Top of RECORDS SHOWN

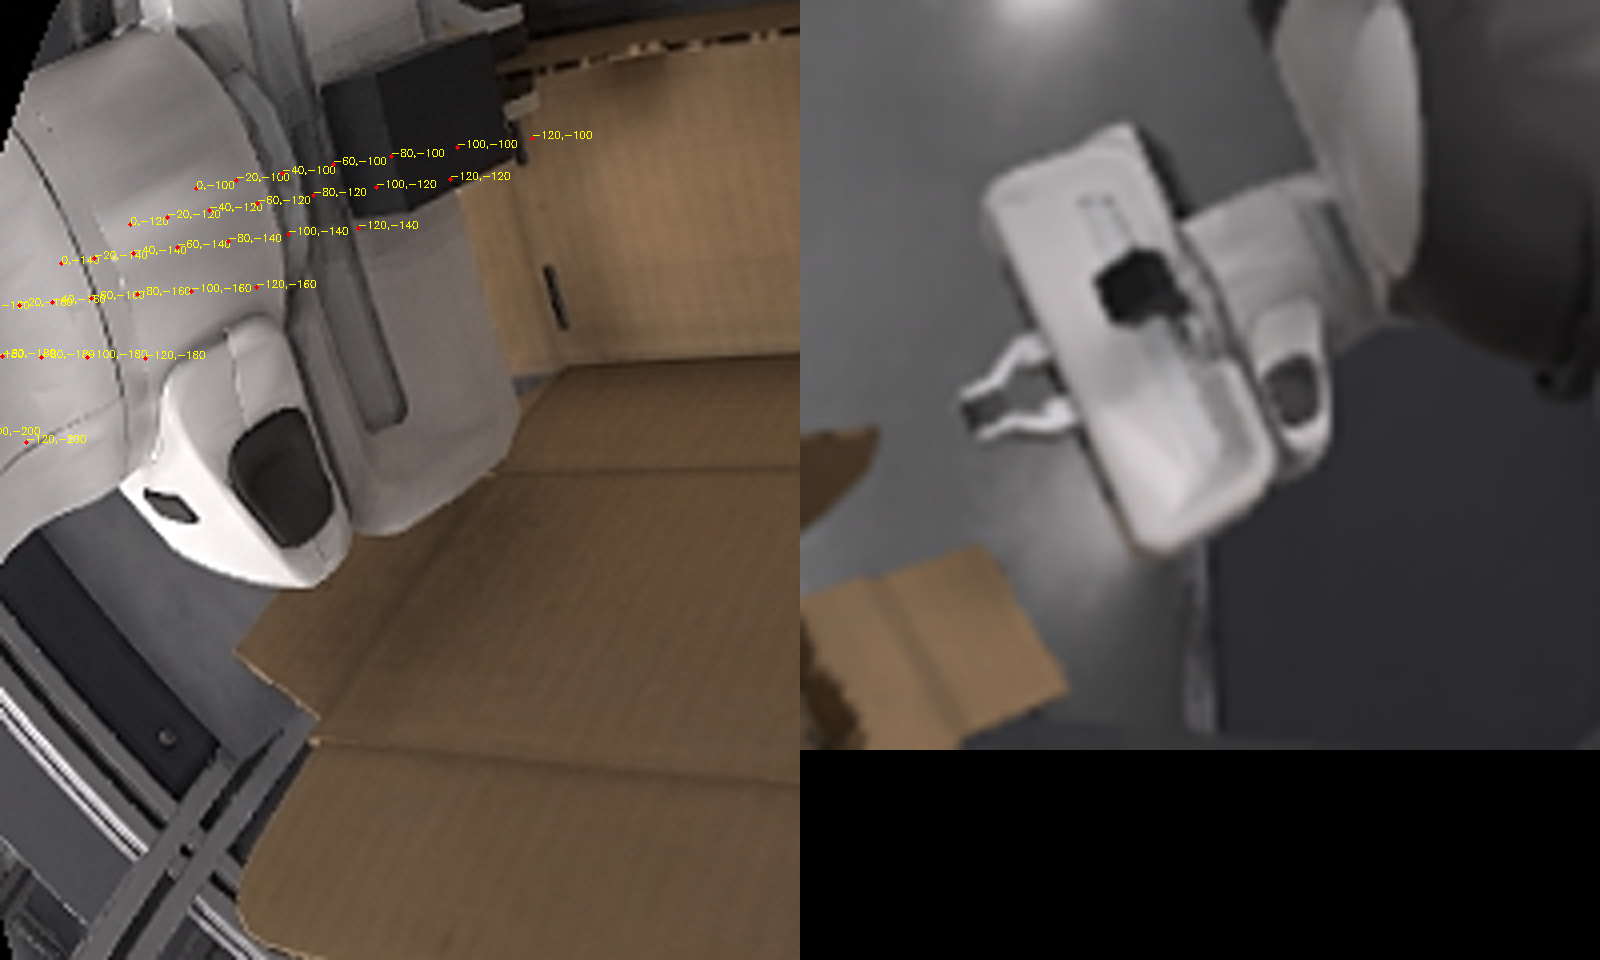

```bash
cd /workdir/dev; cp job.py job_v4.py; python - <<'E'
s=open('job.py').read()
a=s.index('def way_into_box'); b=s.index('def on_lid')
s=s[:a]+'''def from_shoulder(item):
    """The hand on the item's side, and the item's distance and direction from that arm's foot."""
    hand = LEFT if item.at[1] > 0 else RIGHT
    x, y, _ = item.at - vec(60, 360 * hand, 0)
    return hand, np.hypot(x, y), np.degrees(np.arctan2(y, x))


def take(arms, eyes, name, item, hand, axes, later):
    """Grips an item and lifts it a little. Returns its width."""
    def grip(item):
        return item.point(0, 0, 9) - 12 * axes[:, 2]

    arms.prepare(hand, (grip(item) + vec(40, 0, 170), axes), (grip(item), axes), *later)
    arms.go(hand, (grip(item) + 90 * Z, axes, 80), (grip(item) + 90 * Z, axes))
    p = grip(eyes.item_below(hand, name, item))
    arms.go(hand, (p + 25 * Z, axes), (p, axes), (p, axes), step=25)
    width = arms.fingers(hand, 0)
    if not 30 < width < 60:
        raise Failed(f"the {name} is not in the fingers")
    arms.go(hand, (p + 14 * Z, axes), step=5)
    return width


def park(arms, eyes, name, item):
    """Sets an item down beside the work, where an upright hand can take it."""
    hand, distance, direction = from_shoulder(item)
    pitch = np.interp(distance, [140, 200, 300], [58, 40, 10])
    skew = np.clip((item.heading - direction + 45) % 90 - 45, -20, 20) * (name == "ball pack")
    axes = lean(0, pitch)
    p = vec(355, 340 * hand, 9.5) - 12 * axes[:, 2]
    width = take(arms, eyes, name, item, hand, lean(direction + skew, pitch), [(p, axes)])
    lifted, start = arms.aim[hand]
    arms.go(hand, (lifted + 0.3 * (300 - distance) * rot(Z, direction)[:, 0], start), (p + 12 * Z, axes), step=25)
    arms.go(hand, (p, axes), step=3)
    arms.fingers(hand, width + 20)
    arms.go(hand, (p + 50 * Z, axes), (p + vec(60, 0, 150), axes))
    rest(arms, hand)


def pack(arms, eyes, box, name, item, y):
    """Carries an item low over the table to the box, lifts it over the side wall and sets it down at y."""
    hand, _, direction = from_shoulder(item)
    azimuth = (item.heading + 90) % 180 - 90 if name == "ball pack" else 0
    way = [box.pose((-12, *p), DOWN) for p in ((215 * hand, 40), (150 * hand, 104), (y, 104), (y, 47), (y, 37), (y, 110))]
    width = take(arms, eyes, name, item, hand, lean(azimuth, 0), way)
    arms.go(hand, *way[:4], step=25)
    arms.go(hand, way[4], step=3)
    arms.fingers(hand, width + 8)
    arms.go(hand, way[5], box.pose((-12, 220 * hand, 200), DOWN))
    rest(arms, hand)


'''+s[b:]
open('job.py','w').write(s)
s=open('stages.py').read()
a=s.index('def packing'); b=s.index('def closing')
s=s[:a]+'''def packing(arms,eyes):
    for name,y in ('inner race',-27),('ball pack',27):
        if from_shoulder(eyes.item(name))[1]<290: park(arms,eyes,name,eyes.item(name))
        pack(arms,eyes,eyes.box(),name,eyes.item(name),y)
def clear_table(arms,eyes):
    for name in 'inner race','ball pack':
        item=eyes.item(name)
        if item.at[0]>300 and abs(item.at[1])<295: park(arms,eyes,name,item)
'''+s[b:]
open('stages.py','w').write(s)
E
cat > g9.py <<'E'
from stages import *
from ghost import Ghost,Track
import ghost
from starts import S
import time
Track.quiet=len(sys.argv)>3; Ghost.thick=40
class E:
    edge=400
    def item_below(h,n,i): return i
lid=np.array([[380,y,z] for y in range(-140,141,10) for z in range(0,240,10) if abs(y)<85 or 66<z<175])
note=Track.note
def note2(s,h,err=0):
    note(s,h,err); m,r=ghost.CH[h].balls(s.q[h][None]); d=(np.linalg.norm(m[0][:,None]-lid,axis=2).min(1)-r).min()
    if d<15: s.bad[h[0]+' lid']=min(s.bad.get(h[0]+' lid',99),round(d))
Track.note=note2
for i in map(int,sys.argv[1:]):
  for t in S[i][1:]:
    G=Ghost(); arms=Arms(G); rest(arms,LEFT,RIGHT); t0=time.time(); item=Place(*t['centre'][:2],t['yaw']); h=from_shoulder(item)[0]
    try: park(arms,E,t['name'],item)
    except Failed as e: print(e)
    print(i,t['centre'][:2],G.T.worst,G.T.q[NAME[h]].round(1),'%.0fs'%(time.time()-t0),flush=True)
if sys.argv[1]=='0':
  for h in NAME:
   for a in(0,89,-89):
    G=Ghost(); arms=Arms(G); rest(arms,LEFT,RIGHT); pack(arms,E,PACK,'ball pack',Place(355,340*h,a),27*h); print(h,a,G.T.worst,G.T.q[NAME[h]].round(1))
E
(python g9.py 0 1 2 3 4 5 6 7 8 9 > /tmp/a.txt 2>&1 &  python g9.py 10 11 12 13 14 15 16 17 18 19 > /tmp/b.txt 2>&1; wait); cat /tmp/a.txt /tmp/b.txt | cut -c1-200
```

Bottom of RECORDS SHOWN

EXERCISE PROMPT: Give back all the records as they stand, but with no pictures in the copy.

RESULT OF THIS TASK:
```bash
cd /workdir/dev; cp job.py job_v4.py; python - <<'E'
s=open('job.py').read()
a=s.index('def way_into_box'); b=s.index('def on_lid')
s=s[:a]+'''def from_shoulder(item):
    """The hand on the item's side, and the item's distance and direction from that arm's foot."""
    hand = LEFT if item.at[1] > 0 else RIGHT
    x, y, _ = item.at - vec(60, 360 * hand, 0)
    return hand, np.hypot(x, y), np.degrees(np.arctan2(y, x))


def take(arms, eyes, name, item, hand, axes, later):
    """Grips an item and lifts it a little. Returns its width."""
    def grip(item):
        return item.point(0, 0, 9) - 12 * axes[:, 2]

    arms.prepare(hand, (grip(item) + vec(40, 0, 170), axes), (grip(item), axes), *later)
    arms.go(hand, (grip(item) + 90 * Z, axes, 80), (grip(item) + 90 * Z, axes))
    p = grip(eyes.item_below(hand, name, item))
    arms.go(hand, (p + 25 * Z, axes), (p, axes), (p, axes), step=25)
    width = arms.fingers(hand, 0)
    if not 30 < width < 60:
        raise Failed(f"the {name} is not in the fingers")
    arms.go(hand, (p + 14 * Z, axes), step=5)
    return width


def park(arms, eyes, name, item):
    """Sets an item down beside the work, where an upright hand can take it."""
    hand, distance, direction = from_shoulder(item)
    pitch = np.interp(distance, [140, 200, 300], [58, 40, 10])
    skew = np.clip((item.heading - direction + 45) % 90 - 45, -20, 20) * (name == "ball pack")
    axes = lean(0, pitch)
    p = vec(355, 340 * hand, 9.5) - 12 * axes[:, 2]
    width = take(arms, eyes, name, item, hand, lean(direction + skew, pitch), [(p, axes)])
    lifted, start = arms.aim[hand]
    arms.go(hand, (lifted + 0.3 * (300 - distance) * rot(Z, direction)[:, 0], start), (p + 12 * Z, axes), step=25)
    arms.go(hand, (p, axes), step=3)
    arms.fingers(hand, width + 20)
    arms.go(hand, (p + 50 * Z, axes), (p + vec(60, 0, 150), axes))
    rest(arms, hand)


def pack(arms, eyes, box, name, item, y):
    """Carries an item low over the table to the box, lifts it over the side wall and sets it down at y."""
    hand, _, direction = from_shoulder(item)
    azimuth = (item.heading + 90) % 180 - 90 if name == "ball pack" else 0
    way = [box.pose((-12, *p), DOWN) for p in ((215 * hand, 40), (150 * hand, 104), (y, 104), (y, 47), (y, 37), (y, 110))]
    width = take(arms, eyes, name, item, hand, lean(azimuth, 0), way)
    arms.go(hand, *way[:4], step=25)
    arms.go(hand, way[4], step=3)
    arms.fingers(hand, width + 8)
    arms.go(hand, way[5], box.pose((-12, 220 * hand, 200), DOWN))
    rest(arms, hand)


'''+s[b:]
open('job.py','w').write(s)
s=open('stages.py').read()
a=s.index('def packing'); b=s.index('def closing')
s=s[:a]+'''def packing(arms,eyes):
    for name,y in ('inner race',-27),('ball pack',27):
        if from_shoulder(eyes.item(name))[1]<290: park(arms,eyes,name,eyes.item(name))
        pack(arms,eyes,eyes.box(),name,eyes.item(name),y)
def clear_table(arms,eyes):
    for name in 'inner race','ball pack':
        item=eyes.item(name)
        if item.at[0]>300 and abs(item.at[1])<295: park(arms,eyes,name,item)
'''+s[b:]
open('stages.py','w').write(s)
E
cat > g9.py <<'E'
from stages import *
from ghost import Ghost,Track
import ghost
from starts import S
import time
Track.quiet=len(sys.argv)>3; Ghost.thick=40
class E:
    edge=400
    def item_below(h,n,i): return i
lid=np.array([[380,y,z] for y in range(-140,141,10) for z in range(0,240,10) if abs(y)<85 or 66<z<175])
note=Track.note
def note2(s,h,err=0):
    note(s,h,err); m,r=ghost.CH[h].balls(s.q[h][None]); d=(np.linalg.norm(m[0][:,None]-lid,axis=2).min(1)-r).min()
    if d<15: s.bad[h[0]+' lid']=min(s.bad.get(h[0]+' lid',99),round(d))
Track.note=note2
for i in map(int,sys.argv[1:]):
  for t in S[i][1:]:
    G=Ghost(); arms=Arms(G); rest(arms,LEFT,RIGHT); t0=time.time(); item=Place(*t['centre'][:2],t['yaw']); h=from_shoulder(item)[0]
    try: park(arms,E,t['name'],item)
    except Failed as e: print(e)
    print(i,t['centre'][:2],G.T.worst,G.T.q[NAME[h]].round(1),'%.0fs'%(time.time()-t0),flush=True)
if sys.argv[1]=='0':
  for h in NAME:
   for a in(0,89,-89):
    G=Ghost(); arms=Arms(G); rest(arms,LEFT,RIGHT); pack(arms,E,PACK,'ball pack',Place(355,340*h,a),27*h); print(h,a,G.T.worst,G.T.q[NAME[h]].round(1))
E
(python g9.py 0 1 2 3 4 5 6 7 8 9 > /tmp/a.txt 2>&1 &  python g9.py 10 11 12 13 14 15 16 17 18 19 > /tmp/b.txt 2>&1; wait); cat /tmp/a.txt /tmp/b.txt | cut -c1-200
```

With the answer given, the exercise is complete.